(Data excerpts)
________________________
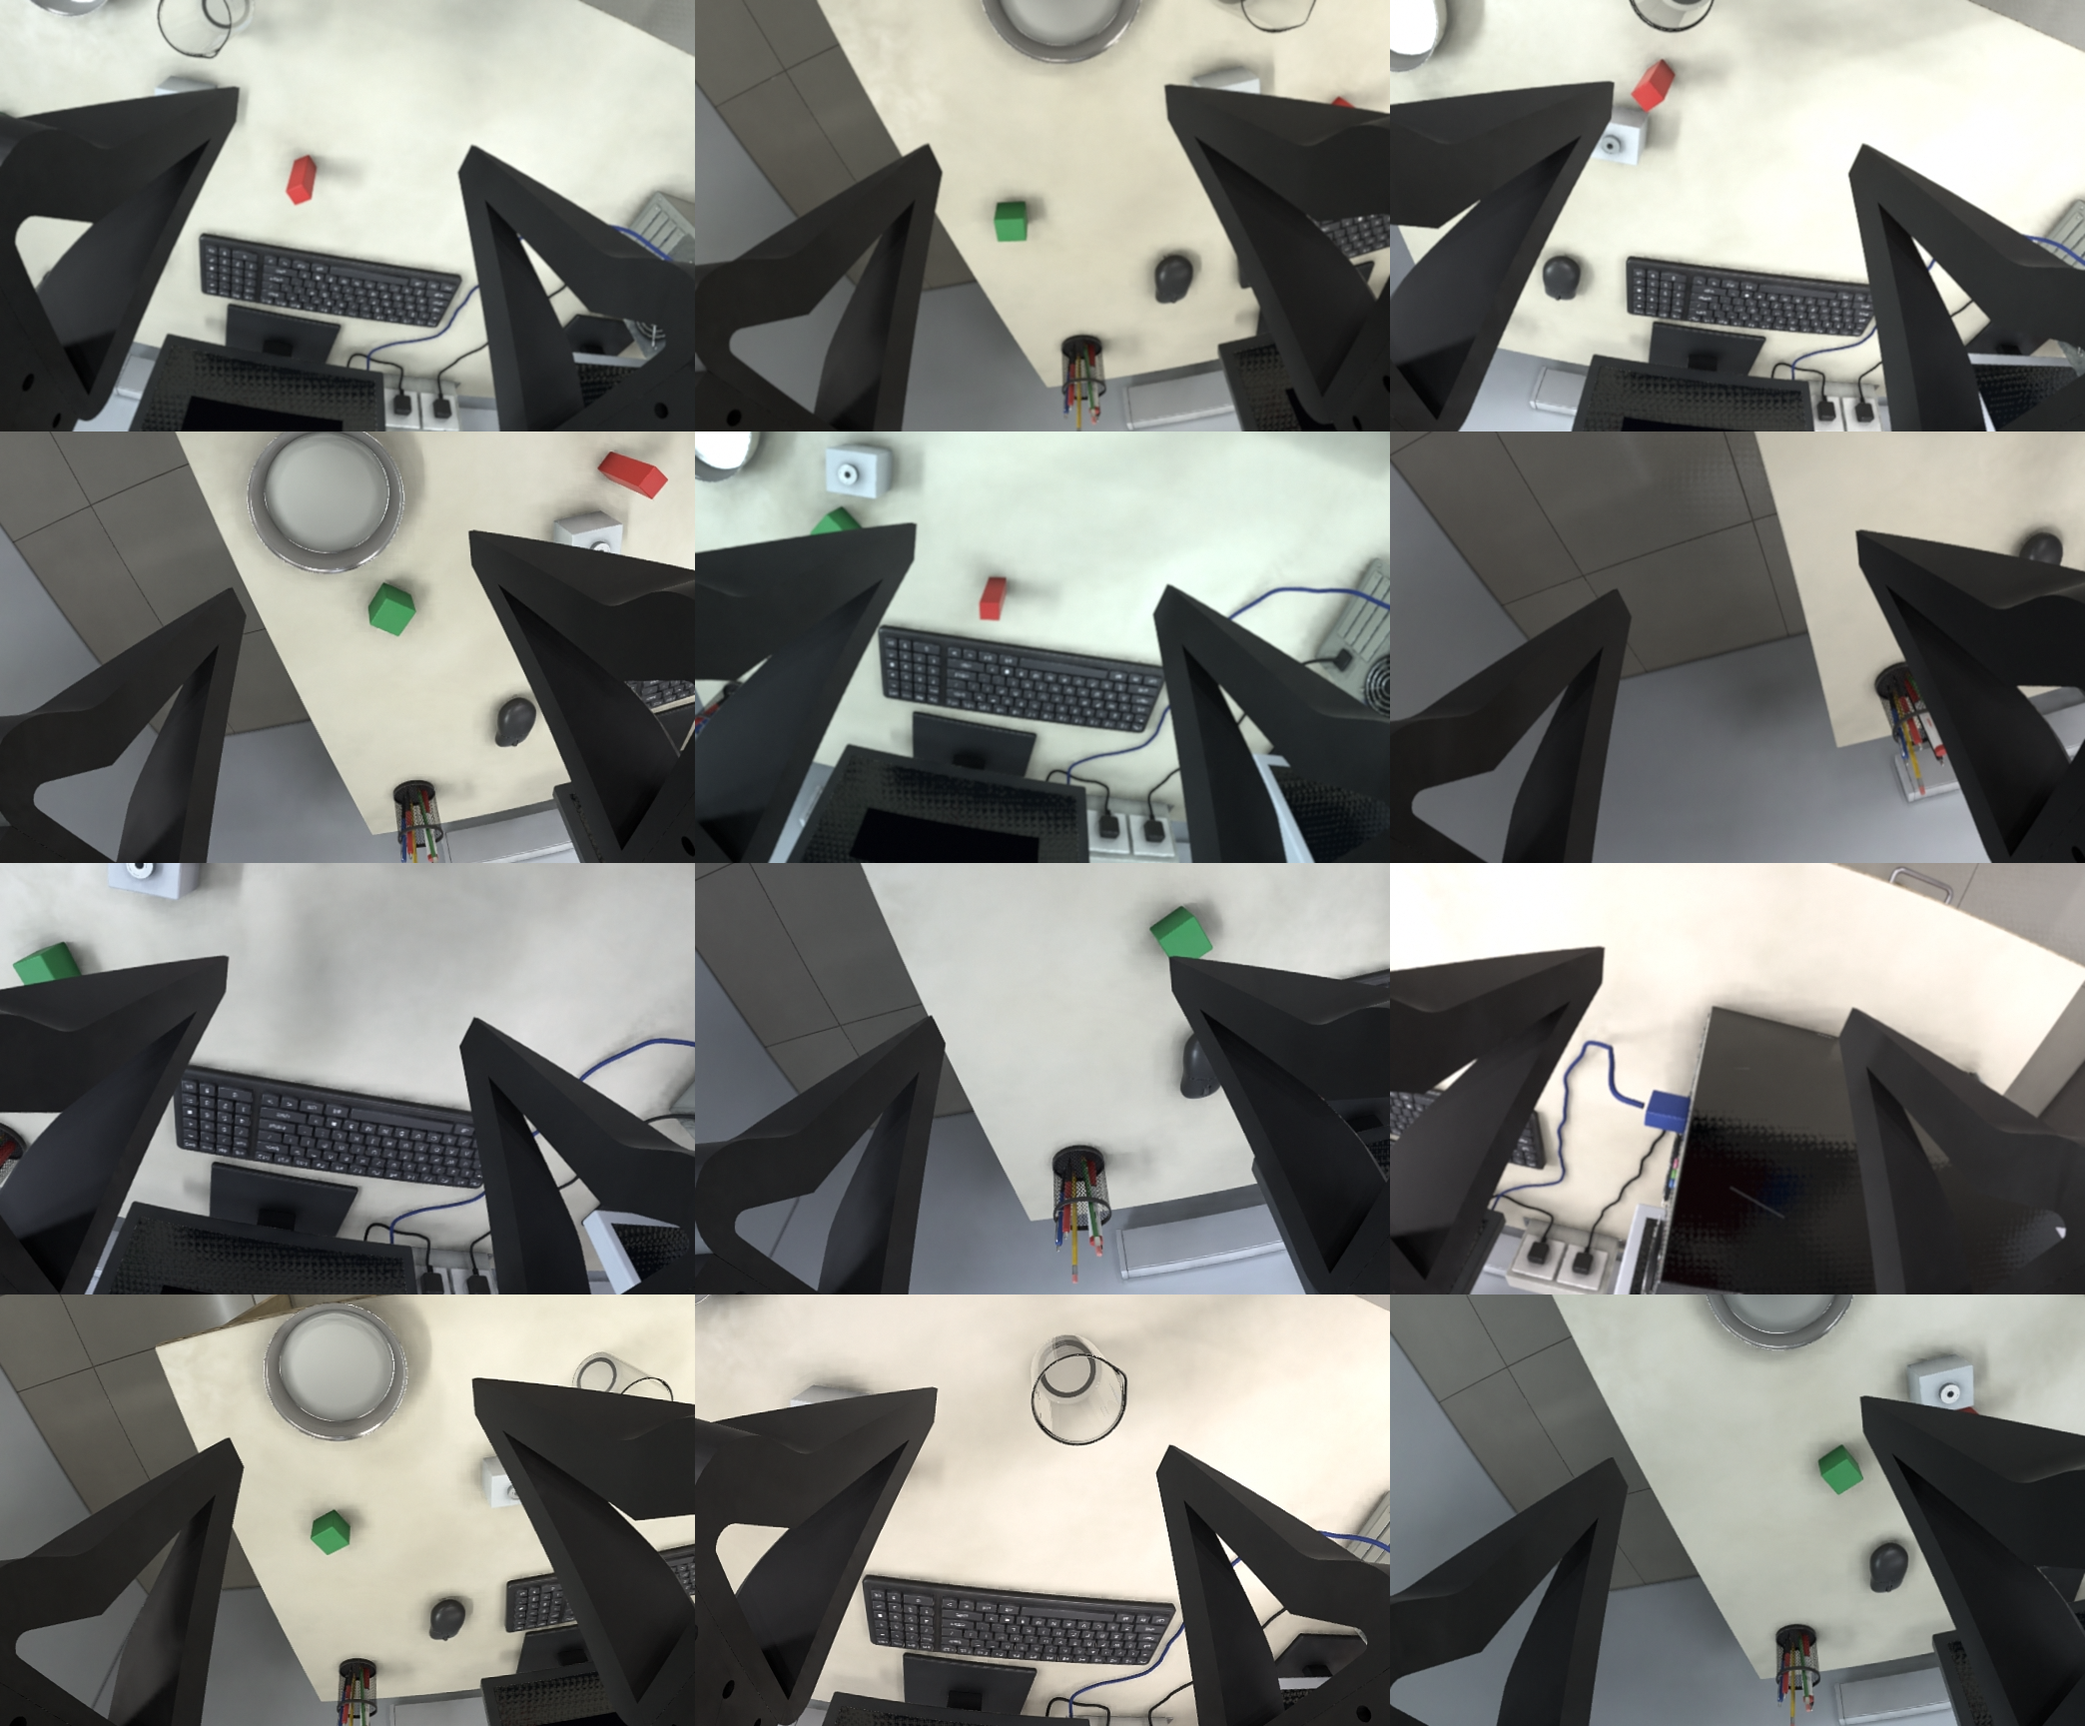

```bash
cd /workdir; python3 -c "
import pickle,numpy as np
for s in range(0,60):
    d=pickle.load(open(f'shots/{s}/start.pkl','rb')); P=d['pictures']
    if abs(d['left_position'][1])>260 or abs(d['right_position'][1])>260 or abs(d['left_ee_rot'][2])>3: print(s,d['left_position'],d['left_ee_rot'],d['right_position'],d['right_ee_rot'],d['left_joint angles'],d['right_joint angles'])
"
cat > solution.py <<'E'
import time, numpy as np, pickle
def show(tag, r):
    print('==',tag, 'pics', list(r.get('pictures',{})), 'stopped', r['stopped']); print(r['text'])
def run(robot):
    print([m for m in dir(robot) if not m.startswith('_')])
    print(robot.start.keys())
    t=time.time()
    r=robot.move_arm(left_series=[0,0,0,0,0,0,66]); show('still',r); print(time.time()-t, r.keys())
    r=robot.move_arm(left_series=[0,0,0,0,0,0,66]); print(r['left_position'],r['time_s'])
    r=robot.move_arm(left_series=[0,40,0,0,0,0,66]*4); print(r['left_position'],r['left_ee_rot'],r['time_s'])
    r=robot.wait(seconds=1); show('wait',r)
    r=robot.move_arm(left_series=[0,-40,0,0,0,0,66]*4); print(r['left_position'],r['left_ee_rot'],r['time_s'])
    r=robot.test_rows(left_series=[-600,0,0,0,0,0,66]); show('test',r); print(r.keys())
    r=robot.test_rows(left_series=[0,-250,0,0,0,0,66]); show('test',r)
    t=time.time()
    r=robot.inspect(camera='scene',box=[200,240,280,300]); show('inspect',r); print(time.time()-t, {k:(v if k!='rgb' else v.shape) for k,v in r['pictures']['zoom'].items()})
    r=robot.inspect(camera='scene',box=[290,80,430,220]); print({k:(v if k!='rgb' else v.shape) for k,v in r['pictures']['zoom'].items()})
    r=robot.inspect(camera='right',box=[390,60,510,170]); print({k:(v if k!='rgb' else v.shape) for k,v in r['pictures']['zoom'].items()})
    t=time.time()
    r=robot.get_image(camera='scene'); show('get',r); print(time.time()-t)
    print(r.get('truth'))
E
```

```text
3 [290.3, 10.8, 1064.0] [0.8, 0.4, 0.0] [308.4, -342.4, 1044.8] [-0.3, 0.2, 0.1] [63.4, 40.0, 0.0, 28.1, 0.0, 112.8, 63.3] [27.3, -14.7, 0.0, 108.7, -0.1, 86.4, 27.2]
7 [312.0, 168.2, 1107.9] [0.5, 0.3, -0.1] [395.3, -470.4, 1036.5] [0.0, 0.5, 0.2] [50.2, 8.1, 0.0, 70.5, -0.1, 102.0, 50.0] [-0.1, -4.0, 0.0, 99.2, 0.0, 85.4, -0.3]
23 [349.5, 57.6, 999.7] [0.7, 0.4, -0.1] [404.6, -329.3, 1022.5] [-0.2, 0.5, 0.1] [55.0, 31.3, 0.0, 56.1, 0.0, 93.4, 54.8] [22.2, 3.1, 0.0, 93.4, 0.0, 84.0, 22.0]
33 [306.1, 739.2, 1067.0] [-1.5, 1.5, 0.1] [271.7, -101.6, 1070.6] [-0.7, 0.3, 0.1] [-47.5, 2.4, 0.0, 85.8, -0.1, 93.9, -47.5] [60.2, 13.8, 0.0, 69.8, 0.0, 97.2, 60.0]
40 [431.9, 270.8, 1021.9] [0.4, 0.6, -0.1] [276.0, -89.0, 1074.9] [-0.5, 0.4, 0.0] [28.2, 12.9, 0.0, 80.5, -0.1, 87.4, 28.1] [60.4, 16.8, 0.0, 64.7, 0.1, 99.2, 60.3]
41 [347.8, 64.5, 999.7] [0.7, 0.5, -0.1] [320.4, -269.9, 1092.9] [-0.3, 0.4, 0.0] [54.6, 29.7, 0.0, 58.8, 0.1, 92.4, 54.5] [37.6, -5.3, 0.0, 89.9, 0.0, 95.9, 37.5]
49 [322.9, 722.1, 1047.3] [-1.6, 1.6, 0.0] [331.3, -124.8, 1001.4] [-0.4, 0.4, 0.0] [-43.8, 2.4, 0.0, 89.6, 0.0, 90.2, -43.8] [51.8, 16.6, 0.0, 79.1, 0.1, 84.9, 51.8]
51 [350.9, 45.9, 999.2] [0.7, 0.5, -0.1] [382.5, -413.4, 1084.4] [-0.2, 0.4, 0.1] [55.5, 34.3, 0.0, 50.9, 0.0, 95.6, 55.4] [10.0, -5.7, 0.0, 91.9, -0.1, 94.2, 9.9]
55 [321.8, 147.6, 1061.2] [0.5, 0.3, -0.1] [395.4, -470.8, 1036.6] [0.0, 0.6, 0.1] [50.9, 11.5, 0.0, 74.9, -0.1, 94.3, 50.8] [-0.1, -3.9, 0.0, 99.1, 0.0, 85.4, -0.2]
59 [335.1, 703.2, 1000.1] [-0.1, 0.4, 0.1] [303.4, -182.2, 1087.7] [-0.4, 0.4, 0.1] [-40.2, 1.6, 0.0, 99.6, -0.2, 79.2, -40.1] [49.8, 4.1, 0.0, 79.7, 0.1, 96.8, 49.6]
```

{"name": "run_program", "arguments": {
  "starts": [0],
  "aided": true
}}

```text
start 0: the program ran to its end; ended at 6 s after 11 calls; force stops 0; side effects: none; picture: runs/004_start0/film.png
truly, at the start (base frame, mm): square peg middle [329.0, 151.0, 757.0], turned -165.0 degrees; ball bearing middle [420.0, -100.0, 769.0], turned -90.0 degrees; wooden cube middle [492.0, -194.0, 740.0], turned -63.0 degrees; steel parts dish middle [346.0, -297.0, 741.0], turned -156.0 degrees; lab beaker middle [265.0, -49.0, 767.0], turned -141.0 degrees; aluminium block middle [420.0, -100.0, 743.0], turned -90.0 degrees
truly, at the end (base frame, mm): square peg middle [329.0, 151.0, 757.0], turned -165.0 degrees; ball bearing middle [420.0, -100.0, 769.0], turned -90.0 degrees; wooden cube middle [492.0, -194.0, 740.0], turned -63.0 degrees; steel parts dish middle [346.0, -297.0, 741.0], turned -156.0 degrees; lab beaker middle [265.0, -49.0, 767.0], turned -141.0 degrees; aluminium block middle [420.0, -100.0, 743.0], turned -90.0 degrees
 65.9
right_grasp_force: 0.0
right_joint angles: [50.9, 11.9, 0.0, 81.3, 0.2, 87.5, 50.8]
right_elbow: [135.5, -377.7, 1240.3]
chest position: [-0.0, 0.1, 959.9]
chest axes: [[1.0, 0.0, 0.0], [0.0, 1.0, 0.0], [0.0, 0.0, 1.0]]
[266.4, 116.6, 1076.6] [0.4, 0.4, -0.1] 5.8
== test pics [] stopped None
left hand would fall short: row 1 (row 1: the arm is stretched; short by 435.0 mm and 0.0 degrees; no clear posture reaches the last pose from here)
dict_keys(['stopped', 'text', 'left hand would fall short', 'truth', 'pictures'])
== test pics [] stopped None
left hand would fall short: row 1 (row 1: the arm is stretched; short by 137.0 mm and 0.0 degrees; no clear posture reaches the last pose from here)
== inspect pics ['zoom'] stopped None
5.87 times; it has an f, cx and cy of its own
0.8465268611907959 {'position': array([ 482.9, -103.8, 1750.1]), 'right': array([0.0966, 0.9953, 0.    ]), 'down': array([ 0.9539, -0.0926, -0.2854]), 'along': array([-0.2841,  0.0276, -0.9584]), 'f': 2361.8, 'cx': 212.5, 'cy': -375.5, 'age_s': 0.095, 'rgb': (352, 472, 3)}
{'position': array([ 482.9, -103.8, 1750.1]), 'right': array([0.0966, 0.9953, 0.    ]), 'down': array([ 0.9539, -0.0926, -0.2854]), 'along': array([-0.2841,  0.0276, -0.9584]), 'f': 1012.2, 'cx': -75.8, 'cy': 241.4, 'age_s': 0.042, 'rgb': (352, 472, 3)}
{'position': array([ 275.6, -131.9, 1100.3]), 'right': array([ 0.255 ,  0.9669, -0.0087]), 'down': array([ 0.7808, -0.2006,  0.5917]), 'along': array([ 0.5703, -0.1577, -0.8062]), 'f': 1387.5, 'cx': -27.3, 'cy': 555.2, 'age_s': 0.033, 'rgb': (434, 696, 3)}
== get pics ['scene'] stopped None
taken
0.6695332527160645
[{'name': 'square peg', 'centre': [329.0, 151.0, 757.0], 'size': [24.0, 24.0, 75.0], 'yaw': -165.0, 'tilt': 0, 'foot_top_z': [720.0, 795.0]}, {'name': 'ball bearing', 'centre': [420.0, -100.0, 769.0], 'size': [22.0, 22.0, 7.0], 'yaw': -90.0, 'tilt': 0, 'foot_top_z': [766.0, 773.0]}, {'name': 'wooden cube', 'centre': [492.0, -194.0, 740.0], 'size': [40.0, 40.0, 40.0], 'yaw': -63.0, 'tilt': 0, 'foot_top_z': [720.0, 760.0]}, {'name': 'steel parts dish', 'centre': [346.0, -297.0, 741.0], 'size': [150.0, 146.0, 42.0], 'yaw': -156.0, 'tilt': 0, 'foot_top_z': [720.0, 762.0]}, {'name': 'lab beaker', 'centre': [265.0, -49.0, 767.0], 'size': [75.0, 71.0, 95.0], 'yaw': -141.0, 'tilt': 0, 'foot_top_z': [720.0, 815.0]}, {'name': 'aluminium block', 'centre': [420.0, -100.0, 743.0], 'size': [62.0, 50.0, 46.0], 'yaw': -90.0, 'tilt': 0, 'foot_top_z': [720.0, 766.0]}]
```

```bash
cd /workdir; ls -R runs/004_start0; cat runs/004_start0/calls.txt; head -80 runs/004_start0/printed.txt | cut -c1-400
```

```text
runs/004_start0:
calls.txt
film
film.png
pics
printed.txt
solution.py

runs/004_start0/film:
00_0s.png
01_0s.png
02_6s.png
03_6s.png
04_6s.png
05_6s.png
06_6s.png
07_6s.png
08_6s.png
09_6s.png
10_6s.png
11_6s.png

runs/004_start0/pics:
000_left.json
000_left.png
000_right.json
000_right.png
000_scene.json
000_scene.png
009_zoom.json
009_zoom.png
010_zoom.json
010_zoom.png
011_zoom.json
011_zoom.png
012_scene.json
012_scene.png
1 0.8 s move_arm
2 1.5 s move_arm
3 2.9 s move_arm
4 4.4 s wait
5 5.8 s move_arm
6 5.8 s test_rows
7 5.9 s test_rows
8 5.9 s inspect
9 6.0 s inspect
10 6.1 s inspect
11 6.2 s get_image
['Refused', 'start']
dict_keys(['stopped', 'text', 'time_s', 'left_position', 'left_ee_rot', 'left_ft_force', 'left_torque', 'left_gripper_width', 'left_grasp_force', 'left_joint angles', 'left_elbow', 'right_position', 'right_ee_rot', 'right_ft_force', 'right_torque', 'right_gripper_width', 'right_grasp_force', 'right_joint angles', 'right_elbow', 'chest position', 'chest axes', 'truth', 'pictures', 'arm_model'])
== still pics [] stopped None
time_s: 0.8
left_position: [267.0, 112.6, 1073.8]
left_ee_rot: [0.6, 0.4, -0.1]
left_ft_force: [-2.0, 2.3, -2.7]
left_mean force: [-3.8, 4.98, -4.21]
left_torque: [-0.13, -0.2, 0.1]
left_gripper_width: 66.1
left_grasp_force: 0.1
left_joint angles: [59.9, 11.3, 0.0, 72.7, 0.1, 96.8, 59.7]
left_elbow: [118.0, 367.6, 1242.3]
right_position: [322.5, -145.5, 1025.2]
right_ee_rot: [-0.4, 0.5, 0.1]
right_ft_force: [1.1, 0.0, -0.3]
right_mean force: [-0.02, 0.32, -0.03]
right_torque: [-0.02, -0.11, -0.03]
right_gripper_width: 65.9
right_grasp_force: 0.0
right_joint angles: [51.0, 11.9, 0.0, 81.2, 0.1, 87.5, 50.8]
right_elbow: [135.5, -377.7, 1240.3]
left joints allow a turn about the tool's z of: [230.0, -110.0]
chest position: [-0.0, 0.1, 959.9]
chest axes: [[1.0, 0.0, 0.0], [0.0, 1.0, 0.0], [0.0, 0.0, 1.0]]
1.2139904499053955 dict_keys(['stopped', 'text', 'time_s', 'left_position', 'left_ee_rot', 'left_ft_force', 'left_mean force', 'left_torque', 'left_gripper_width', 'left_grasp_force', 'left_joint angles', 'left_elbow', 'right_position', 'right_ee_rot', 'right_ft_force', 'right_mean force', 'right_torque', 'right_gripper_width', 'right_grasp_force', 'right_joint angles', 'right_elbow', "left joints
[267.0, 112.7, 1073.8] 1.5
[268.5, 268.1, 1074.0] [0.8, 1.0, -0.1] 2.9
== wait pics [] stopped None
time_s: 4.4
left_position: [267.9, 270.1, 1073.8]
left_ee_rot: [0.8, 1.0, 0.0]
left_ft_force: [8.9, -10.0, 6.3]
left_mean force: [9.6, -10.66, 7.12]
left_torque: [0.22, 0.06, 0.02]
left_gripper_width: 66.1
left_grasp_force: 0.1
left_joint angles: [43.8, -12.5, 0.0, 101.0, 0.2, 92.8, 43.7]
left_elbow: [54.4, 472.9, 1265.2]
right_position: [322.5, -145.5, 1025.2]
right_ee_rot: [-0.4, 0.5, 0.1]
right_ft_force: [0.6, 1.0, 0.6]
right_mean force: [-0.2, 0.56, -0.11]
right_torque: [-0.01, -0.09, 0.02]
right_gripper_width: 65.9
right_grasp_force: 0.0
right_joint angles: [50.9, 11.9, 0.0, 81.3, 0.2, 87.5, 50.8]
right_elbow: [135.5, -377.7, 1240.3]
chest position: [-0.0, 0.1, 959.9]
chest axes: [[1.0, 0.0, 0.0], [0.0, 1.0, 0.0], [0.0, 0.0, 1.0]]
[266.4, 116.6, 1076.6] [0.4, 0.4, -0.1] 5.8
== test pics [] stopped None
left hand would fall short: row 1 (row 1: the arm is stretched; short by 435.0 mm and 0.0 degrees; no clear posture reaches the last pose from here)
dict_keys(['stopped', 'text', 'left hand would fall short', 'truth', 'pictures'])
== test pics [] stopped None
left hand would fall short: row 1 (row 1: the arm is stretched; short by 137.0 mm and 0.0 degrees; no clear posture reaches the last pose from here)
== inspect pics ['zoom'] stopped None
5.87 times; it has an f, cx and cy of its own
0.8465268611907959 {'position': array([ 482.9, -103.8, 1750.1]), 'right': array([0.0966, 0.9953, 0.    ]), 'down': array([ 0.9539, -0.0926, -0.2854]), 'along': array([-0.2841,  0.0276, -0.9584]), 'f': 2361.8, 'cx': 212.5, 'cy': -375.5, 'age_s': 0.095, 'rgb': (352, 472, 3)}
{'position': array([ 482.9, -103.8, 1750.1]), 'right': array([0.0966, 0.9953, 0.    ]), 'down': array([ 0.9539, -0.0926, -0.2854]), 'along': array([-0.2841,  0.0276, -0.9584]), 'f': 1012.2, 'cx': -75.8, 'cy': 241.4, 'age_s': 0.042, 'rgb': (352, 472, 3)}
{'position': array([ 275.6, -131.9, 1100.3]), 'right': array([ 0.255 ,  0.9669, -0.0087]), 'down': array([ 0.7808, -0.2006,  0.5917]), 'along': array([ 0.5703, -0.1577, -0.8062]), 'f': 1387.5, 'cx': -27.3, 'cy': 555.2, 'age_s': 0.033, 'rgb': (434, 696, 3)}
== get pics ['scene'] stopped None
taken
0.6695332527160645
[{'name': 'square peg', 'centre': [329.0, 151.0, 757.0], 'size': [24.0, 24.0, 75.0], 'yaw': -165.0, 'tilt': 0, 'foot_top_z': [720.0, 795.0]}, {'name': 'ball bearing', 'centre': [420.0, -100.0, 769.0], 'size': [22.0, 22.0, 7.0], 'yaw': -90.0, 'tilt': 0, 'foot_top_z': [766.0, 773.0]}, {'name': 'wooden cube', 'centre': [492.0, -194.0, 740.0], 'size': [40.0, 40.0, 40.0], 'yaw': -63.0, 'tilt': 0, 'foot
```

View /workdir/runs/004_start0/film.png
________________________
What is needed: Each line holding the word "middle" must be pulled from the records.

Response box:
truly, at the start (base frame, mm): square peg middle [329.0, 151.0, 757.0], turned -165.0 degrees; ball bearing middle [420.0, -100.0, 769.0], turned -90.0 degrees; wooden cube middle [492.0, -194.0, 740.0], turned -63.0 degrees; steel parts dish middle [346.0, -297.0, 741.0], turned -156.0 degrees; lab beaker middle [265.0, -49.0, 767.0], turned -141.0 degrees; aluminium block middle [420.0, -100.0, 743.0], turned -90.0 degrees
truly, at the end (base frame, mm): square peg middle [329.0, 151.0, 757.0], turned -165.0 degrees; ball bearing middle [420.0, -100.0, 769.0], turned -90.0 degrees; wooden cube middle [492.0, -194.0, 740.0], turned -63.0 degrees; steel parts dish middle [346.0, -297.0, 741.0], turned -156.0 degrees; lab beaker middle [265.0, -49.0, 767.0], turned -141.0 degrees; aluminium block middle [420.0, -100.0, 743.0], turned -90.0 degrees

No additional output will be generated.